I was often called to electrical problems following a storm. In one case, the lady said some of her receptacles aren't working. Then she took me down the yard, about a hundred feet from the house, to where a huge tree had a 2" strip of bark burned off both sides of the trunk by a lightning strike. Her deceased husband had installed a yard light on that tree (illegal). The wire was a long extension cord which ran into a shed, and he used to plug it into a receptacle, but it hadn't been plugged in, it was just hanging near a fridge. The fridge was plugged into the receptacle.
The lightning followed that cord down the tree, into the shed, jumped from the plug and peppered a bunch of small holes in the side of the fridge. The lightning then followed the fridge cord and into the circuit that ran underground to the house. It continued on into the breaker panel and was then distributed to the various receptacles. All of the receptacles were working, but the appliances weren't. She lost her small appliances and her stereo system and TV.

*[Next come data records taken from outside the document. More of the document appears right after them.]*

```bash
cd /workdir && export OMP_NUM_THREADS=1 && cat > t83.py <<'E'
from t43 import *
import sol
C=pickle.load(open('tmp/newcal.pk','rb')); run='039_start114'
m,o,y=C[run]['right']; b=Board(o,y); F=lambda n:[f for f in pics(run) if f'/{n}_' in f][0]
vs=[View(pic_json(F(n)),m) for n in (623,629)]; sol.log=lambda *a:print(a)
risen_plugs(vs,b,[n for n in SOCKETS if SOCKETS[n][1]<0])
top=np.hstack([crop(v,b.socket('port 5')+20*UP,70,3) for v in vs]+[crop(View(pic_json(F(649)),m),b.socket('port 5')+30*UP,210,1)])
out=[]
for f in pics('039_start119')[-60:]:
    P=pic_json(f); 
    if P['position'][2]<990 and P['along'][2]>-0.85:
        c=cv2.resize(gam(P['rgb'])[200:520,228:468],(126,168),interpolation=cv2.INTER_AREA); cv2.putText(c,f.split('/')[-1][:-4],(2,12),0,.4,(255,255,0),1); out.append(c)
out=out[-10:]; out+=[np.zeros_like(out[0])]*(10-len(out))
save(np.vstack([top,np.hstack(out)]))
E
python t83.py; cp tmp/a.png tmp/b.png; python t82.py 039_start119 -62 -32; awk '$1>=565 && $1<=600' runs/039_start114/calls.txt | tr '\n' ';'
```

She asked me to write the bill, saying it was a power company fault, but I declined to do that. She intended to claim on the house insurance, but if the insurance company investigated and found it was due to lightning, I'd have been in trouble. My license was at stake, and I don't like to lie, anyway. I felt bad for her, and maybe the insurance took care of her.
In another case, a man had a disused TV tower by the corner of his house, about three feet from the house. There was no cable on the tower to conduct the lightning into the house. Lightning hit the tower and jumped across to a receptacle near the corner of the room. It blew the receptacle out of the wall, but no other damage. The following year, the same thing happened again, and that's when he decided to take the tower down.